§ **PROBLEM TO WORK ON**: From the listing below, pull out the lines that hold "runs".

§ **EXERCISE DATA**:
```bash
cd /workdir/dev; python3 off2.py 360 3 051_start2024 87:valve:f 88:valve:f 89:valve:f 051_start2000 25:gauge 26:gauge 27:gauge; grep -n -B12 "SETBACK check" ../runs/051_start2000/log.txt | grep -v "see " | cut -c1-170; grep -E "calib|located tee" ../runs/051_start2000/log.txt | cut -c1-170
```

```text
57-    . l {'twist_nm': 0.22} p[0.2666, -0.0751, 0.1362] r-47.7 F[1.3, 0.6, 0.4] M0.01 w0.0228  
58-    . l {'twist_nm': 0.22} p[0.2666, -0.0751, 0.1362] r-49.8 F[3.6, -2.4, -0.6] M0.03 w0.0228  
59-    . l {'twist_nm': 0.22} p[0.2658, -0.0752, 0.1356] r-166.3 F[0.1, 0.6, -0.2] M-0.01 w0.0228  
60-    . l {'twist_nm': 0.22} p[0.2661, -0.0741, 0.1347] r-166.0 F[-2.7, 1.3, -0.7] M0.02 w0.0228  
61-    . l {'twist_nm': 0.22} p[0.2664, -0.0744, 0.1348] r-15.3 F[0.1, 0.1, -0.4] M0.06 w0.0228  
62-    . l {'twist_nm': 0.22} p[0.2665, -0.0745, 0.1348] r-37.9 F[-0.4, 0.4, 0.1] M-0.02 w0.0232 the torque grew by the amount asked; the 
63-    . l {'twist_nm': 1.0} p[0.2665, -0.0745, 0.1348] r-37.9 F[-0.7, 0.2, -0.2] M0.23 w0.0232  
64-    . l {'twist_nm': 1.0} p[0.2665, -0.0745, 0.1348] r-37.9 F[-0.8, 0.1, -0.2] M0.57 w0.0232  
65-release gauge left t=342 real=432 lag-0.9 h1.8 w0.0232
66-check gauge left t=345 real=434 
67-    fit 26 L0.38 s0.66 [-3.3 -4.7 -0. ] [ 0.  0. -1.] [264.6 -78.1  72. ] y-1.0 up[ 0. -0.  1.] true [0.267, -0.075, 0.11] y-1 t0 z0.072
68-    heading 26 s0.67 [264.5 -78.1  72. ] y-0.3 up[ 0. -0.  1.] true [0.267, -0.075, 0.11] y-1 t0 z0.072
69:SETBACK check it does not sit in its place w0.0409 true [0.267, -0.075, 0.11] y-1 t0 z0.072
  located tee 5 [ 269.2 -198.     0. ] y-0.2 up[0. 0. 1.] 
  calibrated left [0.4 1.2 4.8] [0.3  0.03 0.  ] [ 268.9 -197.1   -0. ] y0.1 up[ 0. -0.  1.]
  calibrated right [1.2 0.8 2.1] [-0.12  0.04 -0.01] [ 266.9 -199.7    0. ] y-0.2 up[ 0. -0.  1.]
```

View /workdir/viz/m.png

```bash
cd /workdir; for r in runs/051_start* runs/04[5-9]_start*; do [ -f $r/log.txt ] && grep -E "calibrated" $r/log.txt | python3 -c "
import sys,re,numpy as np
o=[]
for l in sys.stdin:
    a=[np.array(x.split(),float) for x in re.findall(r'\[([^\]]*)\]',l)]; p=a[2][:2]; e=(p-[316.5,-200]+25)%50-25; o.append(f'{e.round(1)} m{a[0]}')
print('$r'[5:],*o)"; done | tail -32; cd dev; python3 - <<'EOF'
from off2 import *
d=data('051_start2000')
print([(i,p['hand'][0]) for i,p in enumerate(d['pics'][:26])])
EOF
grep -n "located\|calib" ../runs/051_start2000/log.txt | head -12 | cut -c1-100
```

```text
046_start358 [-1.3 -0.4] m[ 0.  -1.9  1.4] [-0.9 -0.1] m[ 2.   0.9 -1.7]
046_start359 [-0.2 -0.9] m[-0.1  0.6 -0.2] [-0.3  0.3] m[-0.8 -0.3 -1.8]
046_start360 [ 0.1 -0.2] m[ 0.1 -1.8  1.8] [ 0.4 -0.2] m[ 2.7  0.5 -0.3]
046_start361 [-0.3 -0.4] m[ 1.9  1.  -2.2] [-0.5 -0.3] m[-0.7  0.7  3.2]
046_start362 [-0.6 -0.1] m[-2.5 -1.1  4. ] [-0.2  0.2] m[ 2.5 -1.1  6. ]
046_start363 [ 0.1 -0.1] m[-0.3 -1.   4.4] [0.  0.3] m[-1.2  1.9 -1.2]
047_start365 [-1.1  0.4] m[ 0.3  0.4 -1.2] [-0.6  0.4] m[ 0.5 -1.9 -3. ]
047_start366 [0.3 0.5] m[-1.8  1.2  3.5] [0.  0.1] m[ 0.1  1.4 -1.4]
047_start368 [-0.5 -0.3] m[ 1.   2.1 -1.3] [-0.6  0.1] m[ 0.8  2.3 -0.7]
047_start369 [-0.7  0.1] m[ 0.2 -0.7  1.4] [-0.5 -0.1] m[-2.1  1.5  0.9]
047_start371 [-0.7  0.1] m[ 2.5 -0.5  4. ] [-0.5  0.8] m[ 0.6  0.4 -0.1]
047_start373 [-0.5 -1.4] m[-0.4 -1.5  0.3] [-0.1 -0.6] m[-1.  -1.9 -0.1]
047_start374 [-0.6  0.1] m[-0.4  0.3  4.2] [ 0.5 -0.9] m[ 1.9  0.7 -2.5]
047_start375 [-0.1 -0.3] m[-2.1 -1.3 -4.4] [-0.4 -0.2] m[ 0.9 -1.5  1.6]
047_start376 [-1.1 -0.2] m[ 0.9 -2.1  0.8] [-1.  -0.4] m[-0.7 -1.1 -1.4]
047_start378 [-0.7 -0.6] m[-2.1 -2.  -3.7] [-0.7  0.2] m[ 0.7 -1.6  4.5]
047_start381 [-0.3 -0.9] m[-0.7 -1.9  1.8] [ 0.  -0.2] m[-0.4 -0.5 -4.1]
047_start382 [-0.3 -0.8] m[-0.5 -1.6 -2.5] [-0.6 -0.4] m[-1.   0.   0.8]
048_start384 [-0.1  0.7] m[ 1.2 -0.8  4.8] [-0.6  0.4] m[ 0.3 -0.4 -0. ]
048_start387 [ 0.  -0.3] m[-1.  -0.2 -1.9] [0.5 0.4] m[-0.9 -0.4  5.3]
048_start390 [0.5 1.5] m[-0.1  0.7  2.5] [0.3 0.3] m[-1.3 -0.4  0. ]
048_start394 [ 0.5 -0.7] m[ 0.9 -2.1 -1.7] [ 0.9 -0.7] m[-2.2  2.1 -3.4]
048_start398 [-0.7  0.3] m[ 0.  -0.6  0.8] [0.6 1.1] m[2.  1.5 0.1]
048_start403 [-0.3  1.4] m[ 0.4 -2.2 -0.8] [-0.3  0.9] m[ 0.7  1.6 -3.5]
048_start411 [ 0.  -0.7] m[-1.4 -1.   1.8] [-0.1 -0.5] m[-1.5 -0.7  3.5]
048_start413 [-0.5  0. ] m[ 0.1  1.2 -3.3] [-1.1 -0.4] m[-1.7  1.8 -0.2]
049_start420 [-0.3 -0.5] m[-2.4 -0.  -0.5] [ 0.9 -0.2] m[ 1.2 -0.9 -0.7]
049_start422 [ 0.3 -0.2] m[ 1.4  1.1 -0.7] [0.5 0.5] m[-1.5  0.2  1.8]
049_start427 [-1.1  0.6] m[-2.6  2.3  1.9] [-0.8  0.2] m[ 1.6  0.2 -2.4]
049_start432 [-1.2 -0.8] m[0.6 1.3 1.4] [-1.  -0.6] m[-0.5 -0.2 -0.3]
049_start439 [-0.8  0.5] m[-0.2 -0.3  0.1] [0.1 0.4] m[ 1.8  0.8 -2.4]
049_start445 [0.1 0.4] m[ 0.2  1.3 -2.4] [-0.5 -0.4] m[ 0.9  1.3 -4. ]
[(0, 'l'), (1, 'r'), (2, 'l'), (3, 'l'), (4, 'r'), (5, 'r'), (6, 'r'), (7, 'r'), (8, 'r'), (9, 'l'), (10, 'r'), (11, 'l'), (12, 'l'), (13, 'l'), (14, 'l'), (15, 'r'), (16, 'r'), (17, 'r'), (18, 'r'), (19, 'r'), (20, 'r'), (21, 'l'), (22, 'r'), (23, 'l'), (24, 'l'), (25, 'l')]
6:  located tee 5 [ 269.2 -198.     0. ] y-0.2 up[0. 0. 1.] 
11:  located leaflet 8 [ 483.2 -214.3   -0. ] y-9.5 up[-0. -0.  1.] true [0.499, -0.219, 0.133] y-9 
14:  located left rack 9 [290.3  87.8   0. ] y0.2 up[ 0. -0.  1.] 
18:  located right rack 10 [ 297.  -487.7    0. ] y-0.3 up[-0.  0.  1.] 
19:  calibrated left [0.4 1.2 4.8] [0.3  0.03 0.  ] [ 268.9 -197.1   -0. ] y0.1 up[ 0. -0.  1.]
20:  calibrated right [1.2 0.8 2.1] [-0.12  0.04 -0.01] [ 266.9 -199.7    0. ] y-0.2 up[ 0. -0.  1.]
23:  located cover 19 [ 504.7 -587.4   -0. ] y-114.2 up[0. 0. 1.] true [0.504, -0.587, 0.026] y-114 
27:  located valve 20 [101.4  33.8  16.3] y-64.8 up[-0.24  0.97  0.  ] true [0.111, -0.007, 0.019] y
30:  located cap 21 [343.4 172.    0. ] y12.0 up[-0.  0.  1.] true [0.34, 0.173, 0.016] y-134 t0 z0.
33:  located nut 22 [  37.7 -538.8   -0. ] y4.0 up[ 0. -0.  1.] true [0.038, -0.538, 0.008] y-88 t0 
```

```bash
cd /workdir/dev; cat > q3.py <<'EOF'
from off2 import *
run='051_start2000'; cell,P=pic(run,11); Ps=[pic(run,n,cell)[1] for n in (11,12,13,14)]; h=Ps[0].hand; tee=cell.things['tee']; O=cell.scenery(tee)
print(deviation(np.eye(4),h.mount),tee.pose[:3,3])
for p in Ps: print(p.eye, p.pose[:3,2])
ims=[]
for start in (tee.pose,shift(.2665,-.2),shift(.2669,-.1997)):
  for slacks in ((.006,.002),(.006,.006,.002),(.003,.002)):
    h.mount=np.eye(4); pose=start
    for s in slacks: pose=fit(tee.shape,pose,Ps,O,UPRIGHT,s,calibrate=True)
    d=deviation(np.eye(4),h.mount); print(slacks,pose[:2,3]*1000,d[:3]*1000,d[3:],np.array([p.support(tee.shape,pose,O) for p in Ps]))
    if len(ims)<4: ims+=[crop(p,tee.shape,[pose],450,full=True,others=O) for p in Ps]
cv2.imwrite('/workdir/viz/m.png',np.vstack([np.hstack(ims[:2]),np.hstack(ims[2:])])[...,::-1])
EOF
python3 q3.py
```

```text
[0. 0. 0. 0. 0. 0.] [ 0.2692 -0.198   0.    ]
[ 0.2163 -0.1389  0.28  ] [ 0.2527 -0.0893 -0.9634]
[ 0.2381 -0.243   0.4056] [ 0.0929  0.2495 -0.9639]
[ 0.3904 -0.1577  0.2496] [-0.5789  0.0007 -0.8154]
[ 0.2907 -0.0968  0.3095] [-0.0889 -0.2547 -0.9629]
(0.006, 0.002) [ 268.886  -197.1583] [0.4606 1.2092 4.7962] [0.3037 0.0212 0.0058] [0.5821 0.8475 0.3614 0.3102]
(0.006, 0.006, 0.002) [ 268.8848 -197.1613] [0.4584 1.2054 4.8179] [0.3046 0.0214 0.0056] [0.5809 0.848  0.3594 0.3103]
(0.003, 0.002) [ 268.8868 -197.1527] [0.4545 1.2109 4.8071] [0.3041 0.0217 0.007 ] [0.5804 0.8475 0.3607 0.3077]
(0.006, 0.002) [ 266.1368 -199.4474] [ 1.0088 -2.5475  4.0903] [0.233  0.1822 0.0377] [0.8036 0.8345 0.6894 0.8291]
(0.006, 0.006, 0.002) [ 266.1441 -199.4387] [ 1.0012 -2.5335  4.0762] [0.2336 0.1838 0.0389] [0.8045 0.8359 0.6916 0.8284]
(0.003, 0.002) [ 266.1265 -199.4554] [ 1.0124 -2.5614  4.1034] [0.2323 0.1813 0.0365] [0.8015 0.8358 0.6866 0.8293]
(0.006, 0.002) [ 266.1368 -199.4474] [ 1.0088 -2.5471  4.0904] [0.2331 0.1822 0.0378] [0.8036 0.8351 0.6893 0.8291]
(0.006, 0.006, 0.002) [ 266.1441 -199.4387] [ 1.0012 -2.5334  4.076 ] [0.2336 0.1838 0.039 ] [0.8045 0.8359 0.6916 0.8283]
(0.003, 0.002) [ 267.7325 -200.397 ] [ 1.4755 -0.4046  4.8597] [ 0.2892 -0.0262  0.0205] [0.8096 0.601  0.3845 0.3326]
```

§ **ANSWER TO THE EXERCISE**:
cd /workdir/dev; python3 off2.py 360 3 051_start2024 87:valve:f 88:valve:f 89:valve:f 051_start2000 25:gauge 26:gauge 27:gauge; grep -n -B12 "SETBACK check" ../runs/051_start2000/log.txt | grep -v "see " | cut -c1-170; grep -E "calib|located tee" ../runs/051_start2000/log.txt | cut -c1-170
cd /workdir; for r in runs/051_start* runs/04[5-9]_start*; do [ -f $r/log.txt ] && grep -E "calibrated" $r/log.txt | python3 -c "
grep -n "located\|calib" ../runs/051_start2000/log.txt | head -12 | cut -c1-100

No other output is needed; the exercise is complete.